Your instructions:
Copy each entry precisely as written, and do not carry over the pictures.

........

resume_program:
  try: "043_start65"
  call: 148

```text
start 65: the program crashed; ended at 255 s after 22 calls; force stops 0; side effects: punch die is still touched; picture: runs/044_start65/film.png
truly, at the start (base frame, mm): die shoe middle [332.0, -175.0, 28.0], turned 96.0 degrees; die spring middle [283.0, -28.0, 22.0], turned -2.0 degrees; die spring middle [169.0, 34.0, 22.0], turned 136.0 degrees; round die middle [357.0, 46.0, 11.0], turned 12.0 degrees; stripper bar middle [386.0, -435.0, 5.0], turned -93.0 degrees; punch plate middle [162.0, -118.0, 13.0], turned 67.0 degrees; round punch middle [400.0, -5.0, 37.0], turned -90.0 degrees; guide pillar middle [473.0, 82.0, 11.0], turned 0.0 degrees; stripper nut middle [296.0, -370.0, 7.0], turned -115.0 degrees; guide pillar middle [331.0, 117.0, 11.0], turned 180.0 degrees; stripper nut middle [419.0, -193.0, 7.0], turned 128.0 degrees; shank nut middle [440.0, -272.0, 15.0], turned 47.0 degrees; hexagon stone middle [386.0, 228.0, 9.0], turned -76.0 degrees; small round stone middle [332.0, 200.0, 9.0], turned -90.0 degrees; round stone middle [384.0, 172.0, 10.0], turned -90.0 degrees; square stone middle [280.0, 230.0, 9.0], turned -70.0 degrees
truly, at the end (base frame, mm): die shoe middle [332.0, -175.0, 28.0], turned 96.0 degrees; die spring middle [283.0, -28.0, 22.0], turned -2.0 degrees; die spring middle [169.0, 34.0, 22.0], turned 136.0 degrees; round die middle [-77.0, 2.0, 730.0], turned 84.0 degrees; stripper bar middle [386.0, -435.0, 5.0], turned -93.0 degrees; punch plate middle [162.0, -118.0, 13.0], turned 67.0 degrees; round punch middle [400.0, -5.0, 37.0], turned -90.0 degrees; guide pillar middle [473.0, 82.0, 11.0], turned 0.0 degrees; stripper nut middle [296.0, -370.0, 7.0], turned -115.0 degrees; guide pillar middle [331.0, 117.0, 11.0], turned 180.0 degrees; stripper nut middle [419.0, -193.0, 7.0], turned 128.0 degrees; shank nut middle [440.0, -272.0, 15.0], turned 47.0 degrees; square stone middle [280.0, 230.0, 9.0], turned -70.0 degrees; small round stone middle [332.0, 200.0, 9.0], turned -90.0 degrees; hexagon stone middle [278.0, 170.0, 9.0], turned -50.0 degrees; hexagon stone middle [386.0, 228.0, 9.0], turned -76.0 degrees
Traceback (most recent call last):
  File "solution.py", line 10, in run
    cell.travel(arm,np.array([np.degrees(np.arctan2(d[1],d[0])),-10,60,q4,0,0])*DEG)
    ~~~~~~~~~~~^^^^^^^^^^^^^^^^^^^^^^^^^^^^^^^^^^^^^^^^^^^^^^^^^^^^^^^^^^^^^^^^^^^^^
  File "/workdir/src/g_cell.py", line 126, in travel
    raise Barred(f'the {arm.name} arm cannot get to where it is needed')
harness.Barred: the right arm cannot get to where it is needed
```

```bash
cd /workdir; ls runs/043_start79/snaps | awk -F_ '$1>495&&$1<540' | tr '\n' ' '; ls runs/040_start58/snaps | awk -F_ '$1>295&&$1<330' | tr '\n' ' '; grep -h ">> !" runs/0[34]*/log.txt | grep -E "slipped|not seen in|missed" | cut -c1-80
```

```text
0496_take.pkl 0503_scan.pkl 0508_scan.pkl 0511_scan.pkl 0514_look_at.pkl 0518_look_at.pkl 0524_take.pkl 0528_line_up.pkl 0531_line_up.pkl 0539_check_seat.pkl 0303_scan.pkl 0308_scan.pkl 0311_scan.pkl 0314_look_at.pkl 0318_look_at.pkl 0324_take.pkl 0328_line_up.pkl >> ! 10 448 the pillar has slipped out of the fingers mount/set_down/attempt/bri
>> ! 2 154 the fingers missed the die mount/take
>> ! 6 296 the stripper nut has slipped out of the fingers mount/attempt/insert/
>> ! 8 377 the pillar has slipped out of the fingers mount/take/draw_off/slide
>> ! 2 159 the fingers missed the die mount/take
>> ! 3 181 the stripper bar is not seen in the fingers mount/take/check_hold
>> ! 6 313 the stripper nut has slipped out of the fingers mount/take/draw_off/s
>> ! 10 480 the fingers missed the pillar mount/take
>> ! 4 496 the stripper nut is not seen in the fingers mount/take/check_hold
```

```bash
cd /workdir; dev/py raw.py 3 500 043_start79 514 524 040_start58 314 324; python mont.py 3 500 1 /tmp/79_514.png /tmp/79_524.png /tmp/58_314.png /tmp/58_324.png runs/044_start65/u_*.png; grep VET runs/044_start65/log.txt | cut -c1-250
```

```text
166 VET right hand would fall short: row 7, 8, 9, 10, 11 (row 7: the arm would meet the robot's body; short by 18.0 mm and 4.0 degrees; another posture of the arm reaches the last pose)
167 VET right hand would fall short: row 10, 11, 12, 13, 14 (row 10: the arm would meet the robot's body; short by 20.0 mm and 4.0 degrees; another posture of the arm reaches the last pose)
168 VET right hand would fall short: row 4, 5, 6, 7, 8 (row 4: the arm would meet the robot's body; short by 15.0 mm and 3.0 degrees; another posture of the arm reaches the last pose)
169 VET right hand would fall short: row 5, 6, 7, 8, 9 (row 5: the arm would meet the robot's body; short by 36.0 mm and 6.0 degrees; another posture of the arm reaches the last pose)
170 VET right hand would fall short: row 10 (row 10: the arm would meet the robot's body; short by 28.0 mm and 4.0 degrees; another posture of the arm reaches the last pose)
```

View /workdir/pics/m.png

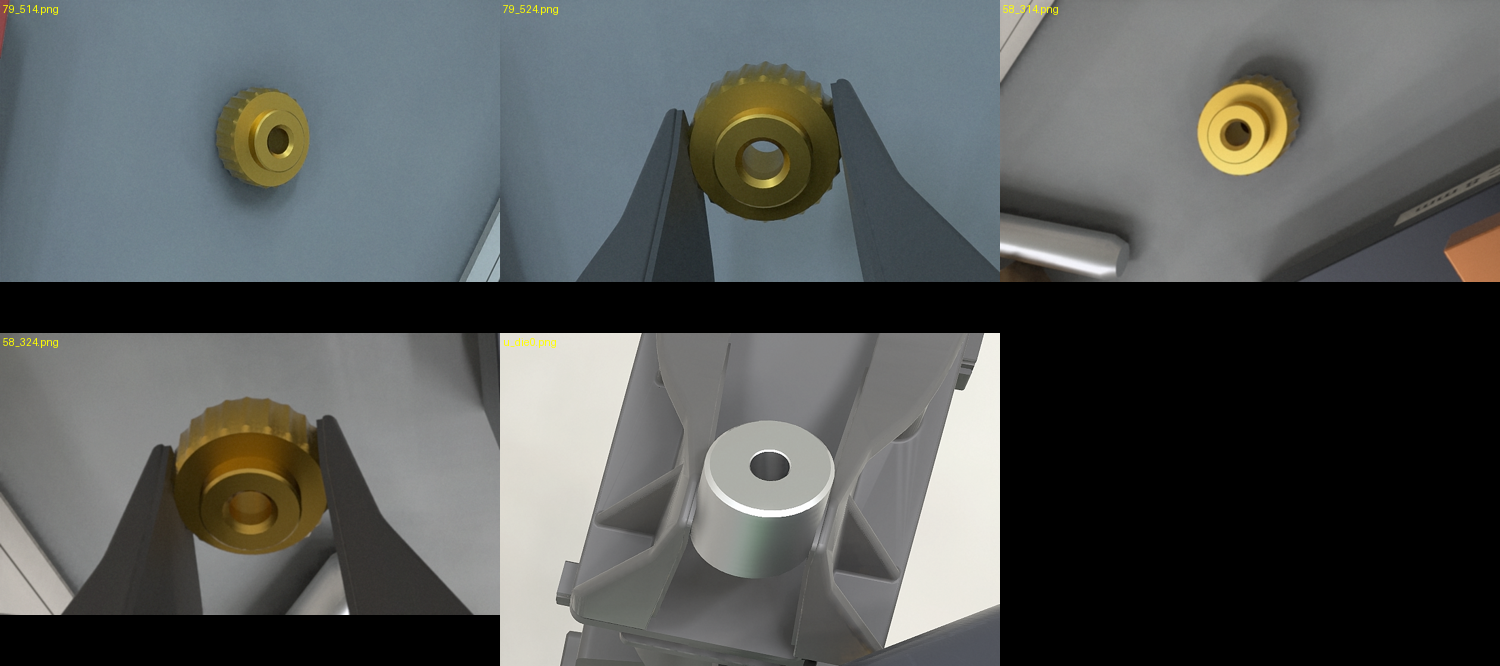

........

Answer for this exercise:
resume_program:
  try: "043_start65"
  call: 148

```text
start 65: the program crashed; ended at 255 s after 22 calls; force stops 0; side effects: punch die is still touched; picture: runs/044_start65/film.png
truly, at the start (base frame, mm): die shoe middle [332.0, -175.0, 28.0], turned 96.0 degrees; die spring middle [283.0, -28.0, 22.0], turned -2.0 degrees; die spring middle [169.0, 34.0, 22.0], turned 136.0 degrees; round die middle [357.0, 46.0, 11.0], turned 12.0 degrees; stripper bar middle [386.0, -435.0, 5.0], turned -93.0 degrees; punch plate middle [162.0, -118.0, 13.0], turned 67.0 degrees; round punch middle [400.0, -5.0, 37.0], turned -90.0 degrees; guide pillar middle [473.0, 82.0, 11.0], turned 0.0 degrees; stripper nut middle [296.0, -370.0, 7.0], turned -115.0 degrees; guide pillar middle [331.0, 117.0, 11.0], turned 180.0 degrees; stripper nut middle [419.0, -193.0, 7.0], turned 128.0 degrees; shank nut middle [440.0, -272.0, 15.0], turned 47.0 degrees; hexagon stone middle [386.0, 228.0, 9.0], turned -76.0 degrees; small round stone middle [332.0, 200.0, 9.0], turned -90.0 degrees; round stone middle [384.0, 172.0, 10.0], turned -90.0 degrees; square stone middle [280.0, 230.0, 9.0], turned -70.0 degrees
truly, at the end (base frame, mm): die shoe middle [332.0, -175.0, 28.0], turned 96.0 degrees; die spring middle [283.0, -28.0, 22.0], turned -2.0 degrees; die spring middle [169.0, 34.0, 22.0], turned 136.0 degrees; round die middle [-77.0, 2.0, 730.0], turned 84.0 degrees; stripper bar middle [386.0, -435.0, 5.0], turned -93.0 degrees; punch plate middle [162.0, -118.0, 13.0], turned 67.0 degrees; round punch middle [400.0, -5.0, 37.0], turned -90.0 degrees; guide pillar middle [473.0, 82.0, 11.0], turned 0.0 degrees; stripper nut middle [296.0, -370.0, 7.0], turned -115.0 degrees; guide pillar middle [331.0, 117.0, 11.0], turned 180.0 degrees; stripper nut middle [419.0, -193.0, 7.0], turned 128.0 degrees; shank nut middle [440.0, -272.0, 15.0], turned 47.0 degrees; square stone middle [280.0, 230.0, 9.0], turned -70.0 degrees; small round stone middle [332.0, 200.0, 9.0], turned -90.0 degrees; hexagon stone middle [278.0, 170.0, 9.0], turned -50.0 degrees; hexagon stone middle [386.0, 228.0, 9.0], turned -76.0 degrees
Traceback (most recent call last):
  File "solution.py", line 10, in run
    cell.travel(arm,np.array([np.degrees(np.arctan2(d[1],d[0])),-10,60,q4,0,0])*DEG)
    ~~~~~~~~~~~^^^^^^^^^^^^^^^^^^^^^^^^^^^^^^^^^^^^^^^^^^^^^^^^^^^^^^^^^^^^^^^^^^^^^
  File "/workdir/src/g_cell.py", line 126, in travel
    raise Barred(f'the {arm.name} arm cannot get to where it is needed')
harness.Barred: the right arm cannot get to where it is needed
```

```bash
cd /workdir; ls runs/043_start79/snaps | awk -F_ '$1>495&&$1<540' | tr '\n' ' '; ls runs/040_start58/snaps | awk -F_ '$1>295&&$1<330' | tr '\n' ' '; grep -h ">> !" runs/0[34]*/log.txt | grep -E "slipped|not seen in|missed" | cut -c1-80
```

```text
0496_take.pkl 0503_scan.pkl 0508_scan.pkl 0511_scan.pkl 0514_look_at.pkl 0518_look_at.pkl 0524_take.pkl 0528_line_up.pkl 0531_line_up.pkl 0539_check_seat.pkl 0303_scan.pkl 0308_scan.pkl 0311_scan.pkl 0314_look_at.pkl 0318_look_at.pkl 0324_take.pkl 0328_line_up.pkl >> ! 10 448 the pillar has slipped out of the fingers mount/set_down/attempt/bri
>> ! 2 154 the fingers missed the die mount/take
>> ! 6 296 the stripper nut has slipped out of the fingers mount/attempt/insert/
>> ! 8 377 the pillar has slipped out of the fingers mount/take/draw_off/slide
>> ! 2 159 the fingers missed the die mount/take
>> ! 3 181 the stripper bar is not seen in the fingers mount/take/check_hold
>> ! 6 313 the stripper nut has slipped out of the fingers mount/take/draw_off/s
>> ! 10 480 the fingers missed the pillar mount/take
>> ! 4 496 the stripper nut is not seen in the fingers mount/take/check_hold
```

```bash
cd /workdir; dev/py raw.py 3 500 043_start79 514 524 040_start58 314 324; python mont.py 3 500 1 /tmp/79_514.png /tmp/79_524.png /tmp/58_314.png /tmp/58_324.png runs/044_start65/u_*.png; grep VET runs/044_start65/log.txt | cut -c1-250
```

```text
166 VET right hand would fall short: row 7, 8, 9, 10, 11 (row 7: the arm would meet the robot's body; short by 18.0 mm and 4.0 degrees; another posture of the arm reaches the last pose)
167 VET right hand would fall short: row 10, 11, 12, 13, 14 (row 10: the arm would meet the robot's body; short by 20.0 mm and 4.0 degrees; another posture of the arm reaches the last pose)
168 VET right hand would fall short: row 4, 5, 6, 7, 8 (row 4: the arm would meet the robot's body; short by 15.0 mm and 3.0 degrees; another posture of the arm reaches the last pose)
169 VET right hand would fall short: row 5, 6, 7, 8, 9 (row 5: the arm would meet the robot's body; short by 36.0 mm and 6.0 degrees; another posture of the arm reaches the last pose)
170 VET right hand would fall short: row 10 (row 10: the arm would meet the robot's body; short by 28.0 mm and 4.0 degrees; another posture of the arm reaches the last pose)
```

View /workdir/pics/m.png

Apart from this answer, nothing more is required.